Cari Aktor Yang Tunggangi Demo 4 November

Mengutip pernyataan Presiden Jokowi yang disampaikan pada Sabtu (5/11/2016) sekitar pukul 00.10 WIB, untuk menanggapi Demo 4 November 2014:

“Tapi kita menyesalkan kejadian ba’da Isya yang seharusnya sudah bubar, tetapi menjadi rusuh. Dan ini kita lihat telah ditunggangi oleh aktor-aktor politik yang memanfaatkan situasi.”.

Menurut mahasiswa pasca sarjana Moestopo Bimo, memang terlihat jelas bagaimana demo yang seharusnya damai dan memiliki tujuan mulia, akhirnya menjadi “cacat” akibat ditunggangi oleh beberapa elit politik yang memanfaatkan kekuatan umat, para ulama, para kyai, para habaib serta para ustaz untuk memuaskan ambisi kekuasaan mereka. setidaknya hal ini bisa terindikasi dari beberapa pesan atau pidato politik beberapa tokoh politik di negeri ini, yang bukan mengkondusifkan suasana, malah cenderung memprovokasi.
“Demo yang seharusnya tentang dugaan penistaan agama oleh Ahok.
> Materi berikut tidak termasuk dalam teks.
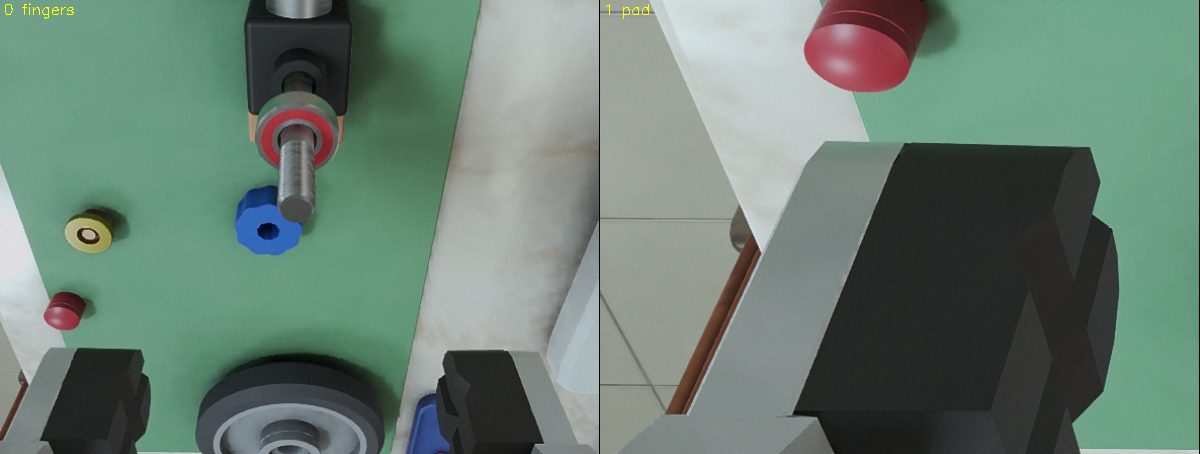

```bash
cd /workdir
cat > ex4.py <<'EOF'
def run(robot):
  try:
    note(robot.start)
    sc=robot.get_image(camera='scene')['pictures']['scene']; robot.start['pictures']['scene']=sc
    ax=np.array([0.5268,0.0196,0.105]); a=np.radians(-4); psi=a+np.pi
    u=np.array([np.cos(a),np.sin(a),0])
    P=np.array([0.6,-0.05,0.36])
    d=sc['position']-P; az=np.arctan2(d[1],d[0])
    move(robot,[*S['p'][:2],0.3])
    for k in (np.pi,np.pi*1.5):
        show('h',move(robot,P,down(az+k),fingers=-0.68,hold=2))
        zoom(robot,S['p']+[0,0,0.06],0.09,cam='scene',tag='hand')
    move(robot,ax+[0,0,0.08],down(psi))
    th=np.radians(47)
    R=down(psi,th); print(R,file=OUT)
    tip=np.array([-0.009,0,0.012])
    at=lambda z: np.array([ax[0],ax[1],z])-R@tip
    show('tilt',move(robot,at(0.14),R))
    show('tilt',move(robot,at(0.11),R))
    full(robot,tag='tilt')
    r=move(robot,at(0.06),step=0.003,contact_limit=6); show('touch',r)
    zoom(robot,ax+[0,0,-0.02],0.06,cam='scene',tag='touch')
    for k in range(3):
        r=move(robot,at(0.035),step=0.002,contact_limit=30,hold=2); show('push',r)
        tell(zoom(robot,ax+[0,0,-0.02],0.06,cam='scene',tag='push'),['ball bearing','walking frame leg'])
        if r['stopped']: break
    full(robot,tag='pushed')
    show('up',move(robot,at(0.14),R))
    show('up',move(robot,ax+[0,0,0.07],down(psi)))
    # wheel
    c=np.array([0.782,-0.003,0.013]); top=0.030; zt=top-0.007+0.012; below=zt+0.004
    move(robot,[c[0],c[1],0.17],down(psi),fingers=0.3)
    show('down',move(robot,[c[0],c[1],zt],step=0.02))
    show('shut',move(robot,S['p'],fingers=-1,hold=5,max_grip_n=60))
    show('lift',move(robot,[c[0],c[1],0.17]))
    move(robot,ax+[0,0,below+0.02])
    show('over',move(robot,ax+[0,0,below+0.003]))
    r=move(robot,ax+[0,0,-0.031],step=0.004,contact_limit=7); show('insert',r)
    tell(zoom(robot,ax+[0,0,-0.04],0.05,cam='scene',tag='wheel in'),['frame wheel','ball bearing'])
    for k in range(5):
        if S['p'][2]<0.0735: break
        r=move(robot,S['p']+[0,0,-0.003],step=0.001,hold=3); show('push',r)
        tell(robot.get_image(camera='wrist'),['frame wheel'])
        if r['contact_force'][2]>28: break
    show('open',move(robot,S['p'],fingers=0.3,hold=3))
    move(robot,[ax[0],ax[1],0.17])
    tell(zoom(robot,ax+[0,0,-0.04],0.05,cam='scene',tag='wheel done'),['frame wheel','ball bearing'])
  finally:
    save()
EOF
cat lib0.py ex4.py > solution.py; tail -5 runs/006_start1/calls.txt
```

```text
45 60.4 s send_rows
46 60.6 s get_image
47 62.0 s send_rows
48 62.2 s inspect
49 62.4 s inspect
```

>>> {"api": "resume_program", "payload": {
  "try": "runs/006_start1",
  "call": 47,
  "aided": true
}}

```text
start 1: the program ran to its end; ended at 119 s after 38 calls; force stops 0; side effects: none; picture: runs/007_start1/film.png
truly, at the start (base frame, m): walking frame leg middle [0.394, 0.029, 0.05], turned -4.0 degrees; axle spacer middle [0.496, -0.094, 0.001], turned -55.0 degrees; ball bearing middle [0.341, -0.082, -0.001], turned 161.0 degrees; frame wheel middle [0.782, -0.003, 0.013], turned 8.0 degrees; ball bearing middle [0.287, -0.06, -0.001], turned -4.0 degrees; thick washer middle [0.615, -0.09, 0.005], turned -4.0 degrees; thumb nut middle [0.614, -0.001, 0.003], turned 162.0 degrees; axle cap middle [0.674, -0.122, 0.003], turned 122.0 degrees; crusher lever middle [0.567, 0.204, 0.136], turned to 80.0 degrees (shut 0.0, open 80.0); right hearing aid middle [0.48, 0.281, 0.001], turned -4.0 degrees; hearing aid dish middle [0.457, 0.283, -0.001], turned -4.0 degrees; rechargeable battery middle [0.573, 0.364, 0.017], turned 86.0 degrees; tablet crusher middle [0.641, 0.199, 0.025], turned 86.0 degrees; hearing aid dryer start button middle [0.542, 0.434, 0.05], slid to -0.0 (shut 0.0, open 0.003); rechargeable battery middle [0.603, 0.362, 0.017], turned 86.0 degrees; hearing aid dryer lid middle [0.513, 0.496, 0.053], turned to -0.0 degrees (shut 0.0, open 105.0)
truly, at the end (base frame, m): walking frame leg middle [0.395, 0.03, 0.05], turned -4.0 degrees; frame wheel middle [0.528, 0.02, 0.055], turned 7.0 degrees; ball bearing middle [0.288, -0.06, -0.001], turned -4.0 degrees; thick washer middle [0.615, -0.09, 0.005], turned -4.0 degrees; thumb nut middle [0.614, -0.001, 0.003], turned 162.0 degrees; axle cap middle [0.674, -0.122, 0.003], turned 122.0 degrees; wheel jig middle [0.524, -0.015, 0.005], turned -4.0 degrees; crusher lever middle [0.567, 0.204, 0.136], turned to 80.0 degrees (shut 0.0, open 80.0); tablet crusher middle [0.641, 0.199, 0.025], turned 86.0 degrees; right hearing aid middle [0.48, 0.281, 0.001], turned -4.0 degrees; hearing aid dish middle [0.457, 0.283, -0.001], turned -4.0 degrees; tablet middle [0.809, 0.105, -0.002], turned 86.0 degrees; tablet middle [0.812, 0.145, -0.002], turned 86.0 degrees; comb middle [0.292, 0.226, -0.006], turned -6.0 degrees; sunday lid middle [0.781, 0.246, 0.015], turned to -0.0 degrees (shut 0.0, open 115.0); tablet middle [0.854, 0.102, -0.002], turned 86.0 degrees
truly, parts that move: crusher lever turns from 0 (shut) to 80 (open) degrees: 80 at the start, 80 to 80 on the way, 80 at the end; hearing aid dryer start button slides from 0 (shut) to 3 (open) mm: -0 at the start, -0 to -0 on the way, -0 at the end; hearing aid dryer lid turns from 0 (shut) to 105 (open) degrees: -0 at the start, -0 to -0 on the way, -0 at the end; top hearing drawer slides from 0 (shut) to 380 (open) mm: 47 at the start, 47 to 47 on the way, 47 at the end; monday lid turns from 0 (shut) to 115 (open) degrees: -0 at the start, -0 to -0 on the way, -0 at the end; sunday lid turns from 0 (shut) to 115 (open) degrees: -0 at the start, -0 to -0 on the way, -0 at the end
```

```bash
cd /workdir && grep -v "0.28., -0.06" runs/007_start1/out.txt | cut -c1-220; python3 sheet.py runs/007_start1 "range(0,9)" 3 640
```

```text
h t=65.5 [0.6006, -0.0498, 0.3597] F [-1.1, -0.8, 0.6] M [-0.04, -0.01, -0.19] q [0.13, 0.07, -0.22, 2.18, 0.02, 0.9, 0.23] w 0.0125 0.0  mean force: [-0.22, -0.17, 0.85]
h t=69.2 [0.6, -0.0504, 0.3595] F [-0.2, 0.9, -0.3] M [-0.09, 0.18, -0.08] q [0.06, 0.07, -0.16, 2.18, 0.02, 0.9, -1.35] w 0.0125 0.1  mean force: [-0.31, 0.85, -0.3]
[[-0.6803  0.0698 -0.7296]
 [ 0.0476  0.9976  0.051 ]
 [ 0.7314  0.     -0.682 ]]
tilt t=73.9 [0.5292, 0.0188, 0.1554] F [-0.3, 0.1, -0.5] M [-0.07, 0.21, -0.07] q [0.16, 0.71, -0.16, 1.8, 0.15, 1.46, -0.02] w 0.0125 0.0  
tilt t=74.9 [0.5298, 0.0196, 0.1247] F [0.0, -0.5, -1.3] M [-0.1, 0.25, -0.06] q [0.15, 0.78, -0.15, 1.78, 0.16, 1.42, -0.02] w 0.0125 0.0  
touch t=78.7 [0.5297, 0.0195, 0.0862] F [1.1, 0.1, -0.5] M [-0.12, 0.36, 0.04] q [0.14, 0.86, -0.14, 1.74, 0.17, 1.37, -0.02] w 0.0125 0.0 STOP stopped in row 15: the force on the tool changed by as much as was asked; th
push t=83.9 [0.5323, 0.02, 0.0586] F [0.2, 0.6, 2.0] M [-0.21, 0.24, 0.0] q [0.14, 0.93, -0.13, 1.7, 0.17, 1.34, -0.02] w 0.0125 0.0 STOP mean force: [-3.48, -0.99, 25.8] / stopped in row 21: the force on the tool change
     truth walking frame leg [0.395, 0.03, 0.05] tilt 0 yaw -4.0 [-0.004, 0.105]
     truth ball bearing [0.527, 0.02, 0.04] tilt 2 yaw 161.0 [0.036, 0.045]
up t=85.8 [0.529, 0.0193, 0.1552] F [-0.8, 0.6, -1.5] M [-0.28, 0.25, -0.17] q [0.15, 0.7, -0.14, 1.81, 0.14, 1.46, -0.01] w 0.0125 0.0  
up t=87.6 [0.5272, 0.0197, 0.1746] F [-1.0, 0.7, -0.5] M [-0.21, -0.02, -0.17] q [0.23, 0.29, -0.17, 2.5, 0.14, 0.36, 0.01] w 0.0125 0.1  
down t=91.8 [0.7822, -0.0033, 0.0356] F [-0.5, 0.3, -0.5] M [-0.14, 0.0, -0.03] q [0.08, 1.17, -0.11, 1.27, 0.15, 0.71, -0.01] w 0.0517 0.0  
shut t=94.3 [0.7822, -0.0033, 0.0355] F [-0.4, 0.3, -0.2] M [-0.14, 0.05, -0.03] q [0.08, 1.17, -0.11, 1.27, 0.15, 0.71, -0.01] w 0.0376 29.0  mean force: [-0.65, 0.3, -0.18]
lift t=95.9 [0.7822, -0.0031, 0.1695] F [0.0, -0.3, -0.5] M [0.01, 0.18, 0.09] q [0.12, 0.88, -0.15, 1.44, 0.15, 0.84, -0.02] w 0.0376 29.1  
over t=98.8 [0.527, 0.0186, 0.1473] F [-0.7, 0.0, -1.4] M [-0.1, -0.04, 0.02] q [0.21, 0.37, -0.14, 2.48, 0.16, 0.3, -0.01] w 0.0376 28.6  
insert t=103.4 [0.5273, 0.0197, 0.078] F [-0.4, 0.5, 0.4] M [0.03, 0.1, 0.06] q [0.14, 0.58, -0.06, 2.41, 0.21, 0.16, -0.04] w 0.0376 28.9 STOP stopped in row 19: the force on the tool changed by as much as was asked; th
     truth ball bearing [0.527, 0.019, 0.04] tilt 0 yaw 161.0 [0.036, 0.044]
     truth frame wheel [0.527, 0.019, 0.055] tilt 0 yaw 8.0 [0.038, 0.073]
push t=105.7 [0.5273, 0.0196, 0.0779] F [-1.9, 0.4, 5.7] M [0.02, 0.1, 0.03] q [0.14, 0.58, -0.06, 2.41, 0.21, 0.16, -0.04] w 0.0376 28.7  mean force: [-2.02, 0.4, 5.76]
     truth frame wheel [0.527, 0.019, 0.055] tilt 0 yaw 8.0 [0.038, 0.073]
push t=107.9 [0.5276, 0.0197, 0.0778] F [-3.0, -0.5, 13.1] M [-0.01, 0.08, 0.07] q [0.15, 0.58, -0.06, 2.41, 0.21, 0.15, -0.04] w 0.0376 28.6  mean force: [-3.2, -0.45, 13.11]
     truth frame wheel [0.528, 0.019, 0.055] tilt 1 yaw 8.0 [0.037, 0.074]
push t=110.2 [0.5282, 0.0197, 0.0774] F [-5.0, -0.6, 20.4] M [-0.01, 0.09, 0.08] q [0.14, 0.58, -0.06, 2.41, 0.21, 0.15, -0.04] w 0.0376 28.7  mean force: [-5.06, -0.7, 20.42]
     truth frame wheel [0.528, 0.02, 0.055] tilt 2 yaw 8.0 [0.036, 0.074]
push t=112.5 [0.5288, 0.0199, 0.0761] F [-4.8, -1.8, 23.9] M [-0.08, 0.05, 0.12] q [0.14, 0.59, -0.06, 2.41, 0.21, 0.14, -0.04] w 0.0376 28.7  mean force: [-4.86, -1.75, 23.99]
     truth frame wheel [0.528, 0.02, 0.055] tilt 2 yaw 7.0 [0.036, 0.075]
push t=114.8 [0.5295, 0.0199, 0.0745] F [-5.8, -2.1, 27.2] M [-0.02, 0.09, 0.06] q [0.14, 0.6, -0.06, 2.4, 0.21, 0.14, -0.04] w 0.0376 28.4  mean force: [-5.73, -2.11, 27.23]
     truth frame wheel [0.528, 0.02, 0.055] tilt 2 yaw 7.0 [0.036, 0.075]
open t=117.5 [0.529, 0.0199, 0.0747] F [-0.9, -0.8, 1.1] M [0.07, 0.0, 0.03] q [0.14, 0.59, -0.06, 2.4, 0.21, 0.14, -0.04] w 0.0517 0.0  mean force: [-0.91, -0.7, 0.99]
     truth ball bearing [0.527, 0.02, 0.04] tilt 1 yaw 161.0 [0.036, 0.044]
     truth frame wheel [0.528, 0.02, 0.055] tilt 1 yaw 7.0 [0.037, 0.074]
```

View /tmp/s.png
Kenapa jadi menyudutkan Pak Jokowi,” ucap Bimo.

Kata Bimo, agar memperhatikan kutipan orasi yang disampaikan pada demo 4 november lalu oleh beberapa para elit politik berikut ini:

Amien Rais :”JOKOWI jangan main-main sama kuasa Allah, Pak Jokowi segera menuntaskan kasus Ahok”…

Fadli Zon :”Apakah JOKOWI belum melihat dan mendengar keinginan sebagian rakyat, apakah Presiden masih mau menutup mata dalam aksi terbesar dalam sejarah kita?…

Fahri Hamzah :” Tak ada lagi rakyat yang dukung JOKOWI”… “Jatuhkan presiden itu ada dua cara, pertama lewat parlemen ruangan dan kedua lewat parlemen jalanan,”….

Kata dia, memaksakan presiden untuk intervensi hukum, bukankah itu melanggar konstitusi itu sendiri?? Padahal tujuan demonstrasinya sangat mulia untuk menegakkan hukum seadil-adilnya.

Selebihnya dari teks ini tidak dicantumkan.